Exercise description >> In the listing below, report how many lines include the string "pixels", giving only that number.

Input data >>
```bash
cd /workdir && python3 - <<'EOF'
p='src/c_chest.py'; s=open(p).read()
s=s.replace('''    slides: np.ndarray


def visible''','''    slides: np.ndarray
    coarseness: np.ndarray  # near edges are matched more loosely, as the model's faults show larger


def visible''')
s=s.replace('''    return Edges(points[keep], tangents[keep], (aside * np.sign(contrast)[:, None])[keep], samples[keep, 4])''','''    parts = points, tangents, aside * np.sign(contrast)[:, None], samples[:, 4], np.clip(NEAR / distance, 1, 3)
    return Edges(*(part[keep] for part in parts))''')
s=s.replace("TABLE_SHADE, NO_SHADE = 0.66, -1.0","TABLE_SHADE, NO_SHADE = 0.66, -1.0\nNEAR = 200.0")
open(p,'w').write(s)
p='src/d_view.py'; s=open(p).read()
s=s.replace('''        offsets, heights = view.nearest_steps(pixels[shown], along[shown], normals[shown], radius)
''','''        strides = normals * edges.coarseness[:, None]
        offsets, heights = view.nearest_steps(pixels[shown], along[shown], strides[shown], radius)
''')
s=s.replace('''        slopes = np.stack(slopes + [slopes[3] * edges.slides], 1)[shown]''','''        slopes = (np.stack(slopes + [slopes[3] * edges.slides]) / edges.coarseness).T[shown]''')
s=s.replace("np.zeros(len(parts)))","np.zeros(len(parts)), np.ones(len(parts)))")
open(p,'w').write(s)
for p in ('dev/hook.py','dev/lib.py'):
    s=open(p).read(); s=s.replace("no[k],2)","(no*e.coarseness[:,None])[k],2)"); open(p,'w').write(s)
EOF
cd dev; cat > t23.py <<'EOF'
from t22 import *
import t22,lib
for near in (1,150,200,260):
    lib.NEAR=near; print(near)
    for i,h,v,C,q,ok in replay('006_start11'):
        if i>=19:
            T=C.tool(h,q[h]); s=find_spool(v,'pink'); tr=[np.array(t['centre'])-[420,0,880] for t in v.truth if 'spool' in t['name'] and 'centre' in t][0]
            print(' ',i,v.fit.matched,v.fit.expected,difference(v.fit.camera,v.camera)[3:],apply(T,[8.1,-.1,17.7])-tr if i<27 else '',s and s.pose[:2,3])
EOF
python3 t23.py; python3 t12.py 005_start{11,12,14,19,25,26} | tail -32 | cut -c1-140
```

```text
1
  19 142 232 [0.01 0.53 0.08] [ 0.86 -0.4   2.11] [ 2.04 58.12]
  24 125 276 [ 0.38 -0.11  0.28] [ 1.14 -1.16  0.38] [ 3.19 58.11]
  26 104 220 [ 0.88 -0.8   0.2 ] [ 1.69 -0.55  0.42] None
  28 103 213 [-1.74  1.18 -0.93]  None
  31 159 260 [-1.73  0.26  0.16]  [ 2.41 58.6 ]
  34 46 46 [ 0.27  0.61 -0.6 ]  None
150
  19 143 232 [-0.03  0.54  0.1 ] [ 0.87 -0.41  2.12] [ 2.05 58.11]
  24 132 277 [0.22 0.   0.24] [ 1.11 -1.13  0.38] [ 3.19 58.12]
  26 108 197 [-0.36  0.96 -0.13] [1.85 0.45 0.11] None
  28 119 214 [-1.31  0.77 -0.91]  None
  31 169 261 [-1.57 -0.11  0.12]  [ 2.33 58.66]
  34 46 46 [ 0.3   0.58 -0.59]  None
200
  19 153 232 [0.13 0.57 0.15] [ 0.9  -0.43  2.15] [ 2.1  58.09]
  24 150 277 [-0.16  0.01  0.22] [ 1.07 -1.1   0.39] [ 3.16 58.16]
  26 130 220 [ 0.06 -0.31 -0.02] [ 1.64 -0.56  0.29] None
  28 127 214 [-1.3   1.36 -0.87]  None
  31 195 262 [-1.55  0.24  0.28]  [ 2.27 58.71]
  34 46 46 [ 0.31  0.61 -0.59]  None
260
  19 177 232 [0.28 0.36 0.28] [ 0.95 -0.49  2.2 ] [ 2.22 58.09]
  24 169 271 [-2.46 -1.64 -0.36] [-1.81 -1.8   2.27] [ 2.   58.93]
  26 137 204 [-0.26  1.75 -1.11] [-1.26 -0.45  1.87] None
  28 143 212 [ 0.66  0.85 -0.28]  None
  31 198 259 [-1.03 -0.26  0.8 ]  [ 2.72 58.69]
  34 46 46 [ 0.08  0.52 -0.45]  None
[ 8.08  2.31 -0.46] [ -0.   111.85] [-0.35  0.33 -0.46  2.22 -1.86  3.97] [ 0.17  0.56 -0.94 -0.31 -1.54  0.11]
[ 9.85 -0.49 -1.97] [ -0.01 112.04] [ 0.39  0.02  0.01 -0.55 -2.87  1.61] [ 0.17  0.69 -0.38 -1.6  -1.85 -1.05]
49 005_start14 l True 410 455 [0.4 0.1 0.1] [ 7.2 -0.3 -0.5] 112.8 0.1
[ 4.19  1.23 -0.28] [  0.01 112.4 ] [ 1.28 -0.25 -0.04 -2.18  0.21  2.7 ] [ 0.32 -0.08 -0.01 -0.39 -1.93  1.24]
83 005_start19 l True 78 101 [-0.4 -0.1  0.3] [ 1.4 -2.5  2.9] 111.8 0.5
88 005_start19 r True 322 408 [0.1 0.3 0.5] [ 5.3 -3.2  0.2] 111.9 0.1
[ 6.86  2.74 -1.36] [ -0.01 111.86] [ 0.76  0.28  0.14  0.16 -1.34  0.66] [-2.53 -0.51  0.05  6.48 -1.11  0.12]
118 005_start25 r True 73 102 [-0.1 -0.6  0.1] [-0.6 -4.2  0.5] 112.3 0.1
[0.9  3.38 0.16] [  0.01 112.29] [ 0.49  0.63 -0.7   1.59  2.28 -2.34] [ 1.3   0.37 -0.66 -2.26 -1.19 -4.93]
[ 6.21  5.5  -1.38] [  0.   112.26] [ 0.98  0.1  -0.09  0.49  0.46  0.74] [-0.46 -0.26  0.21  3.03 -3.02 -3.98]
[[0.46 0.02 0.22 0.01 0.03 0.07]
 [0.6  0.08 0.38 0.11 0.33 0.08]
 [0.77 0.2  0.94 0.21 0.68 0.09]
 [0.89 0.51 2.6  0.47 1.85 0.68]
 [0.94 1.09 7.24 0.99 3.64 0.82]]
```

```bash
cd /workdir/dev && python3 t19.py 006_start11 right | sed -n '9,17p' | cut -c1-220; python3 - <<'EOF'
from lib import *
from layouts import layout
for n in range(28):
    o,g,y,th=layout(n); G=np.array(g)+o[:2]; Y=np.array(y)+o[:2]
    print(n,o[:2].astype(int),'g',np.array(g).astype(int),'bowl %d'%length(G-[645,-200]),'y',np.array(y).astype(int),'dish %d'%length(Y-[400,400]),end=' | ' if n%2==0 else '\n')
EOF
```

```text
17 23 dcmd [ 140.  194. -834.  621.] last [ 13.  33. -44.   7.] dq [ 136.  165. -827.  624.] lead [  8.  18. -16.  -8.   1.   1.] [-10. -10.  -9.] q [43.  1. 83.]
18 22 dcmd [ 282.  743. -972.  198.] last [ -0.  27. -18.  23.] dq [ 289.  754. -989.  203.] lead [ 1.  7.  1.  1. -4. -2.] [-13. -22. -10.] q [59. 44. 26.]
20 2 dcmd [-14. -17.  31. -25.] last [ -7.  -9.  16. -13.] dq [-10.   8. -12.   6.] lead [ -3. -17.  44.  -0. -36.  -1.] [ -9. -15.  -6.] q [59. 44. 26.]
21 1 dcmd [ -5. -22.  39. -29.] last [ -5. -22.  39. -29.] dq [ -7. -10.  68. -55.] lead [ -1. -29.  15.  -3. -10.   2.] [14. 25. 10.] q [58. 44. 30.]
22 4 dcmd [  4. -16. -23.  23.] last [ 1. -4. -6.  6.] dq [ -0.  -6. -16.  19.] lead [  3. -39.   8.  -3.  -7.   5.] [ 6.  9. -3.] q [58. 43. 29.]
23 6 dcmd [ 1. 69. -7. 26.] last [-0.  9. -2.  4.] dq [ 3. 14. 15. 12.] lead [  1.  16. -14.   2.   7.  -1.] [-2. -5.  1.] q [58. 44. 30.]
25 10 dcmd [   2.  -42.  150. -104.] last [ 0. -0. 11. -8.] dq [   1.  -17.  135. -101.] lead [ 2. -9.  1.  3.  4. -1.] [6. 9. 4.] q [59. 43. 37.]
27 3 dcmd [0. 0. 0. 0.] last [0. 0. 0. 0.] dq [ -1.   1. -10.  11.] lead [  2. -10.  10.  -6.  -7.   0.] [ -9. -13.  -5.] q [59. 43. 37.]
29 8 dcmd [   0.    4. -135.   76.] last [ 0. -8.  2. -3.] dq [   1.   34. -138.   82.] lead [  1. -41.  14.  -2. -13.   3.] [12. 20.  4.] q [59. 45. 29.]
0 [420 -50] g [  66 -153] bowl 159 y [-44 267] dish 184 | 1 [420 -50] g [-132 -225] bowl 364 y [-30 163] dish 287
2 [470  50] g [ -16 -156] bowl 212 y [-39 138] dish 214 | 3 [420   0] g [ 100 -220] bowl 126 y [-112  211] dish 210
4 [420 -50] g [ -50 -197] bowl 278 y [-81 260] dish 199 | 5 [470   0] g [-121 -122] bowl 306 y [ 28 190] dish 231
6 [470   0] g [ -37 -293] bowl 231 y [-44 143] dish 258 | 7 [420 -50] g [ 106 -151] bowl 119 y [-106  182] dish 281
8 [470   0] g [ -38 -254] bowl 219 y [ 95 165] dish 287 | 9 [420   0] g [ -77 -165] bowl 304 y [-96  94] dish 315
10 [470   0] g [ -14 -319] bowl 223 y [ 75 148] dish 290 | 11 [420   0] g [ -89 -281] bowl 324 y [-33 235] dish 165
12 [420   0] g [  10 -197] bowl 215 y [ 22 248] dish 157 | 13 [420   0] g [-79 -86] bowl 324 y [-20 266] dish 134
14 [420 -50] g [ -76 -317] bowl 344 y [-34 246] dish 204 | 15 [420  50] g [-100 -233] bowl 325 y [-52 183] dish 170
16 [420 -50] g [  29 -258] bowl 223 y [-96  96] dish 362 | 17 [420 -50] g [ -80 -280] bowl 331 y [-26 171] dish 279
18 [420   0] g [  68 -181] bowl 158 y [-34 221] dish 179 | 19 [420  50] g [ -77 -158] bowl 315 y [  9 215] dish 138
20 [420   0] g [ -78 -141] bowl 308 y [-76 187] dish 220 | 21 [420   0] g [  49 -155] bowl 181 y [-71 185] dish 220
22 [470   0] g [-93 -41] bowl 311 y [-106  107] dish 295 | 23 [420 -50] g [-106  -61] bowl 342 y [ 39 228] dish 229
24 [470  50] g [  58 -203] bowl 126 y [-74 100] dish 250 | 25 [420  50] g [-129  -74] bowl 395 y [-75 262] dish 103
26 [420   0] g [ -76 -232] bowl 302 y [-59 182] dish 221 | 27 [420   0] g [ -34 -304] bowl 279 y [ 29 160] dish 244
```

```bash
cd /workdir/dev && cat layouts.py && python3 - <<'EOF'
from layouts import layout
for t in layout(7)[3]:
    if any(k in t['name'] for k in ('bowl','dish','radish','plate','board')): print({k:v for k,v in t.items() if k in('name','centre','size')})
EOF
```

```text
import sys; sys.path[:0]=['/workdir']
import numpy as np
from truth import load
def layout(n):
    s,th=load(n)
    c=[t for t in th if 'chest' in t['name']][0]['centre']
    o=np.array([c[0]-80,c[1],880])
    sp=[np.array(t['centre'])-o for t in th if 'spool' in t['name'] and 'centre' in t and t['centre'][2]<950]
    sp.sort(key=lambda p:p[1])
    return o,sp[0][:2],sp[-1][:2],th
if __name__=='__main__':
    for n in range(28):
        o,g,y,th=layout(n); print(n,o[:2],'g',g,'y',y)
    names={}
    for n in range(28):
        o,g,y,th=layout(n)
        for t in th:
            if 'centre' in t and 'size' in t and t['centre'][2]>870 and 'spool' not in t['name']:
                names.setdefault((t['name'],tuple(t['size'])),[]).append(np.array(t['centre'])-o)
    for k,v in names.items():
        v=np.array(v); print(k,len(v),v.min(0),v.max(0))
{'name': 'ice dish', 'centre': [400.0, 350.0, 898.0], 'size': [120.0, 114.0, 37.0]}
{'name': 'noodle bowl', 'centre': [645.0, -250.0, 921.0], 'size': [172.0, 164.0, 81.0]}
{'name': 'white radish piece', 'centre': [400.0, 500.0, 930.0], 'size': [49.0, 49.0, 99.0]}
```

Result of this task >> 2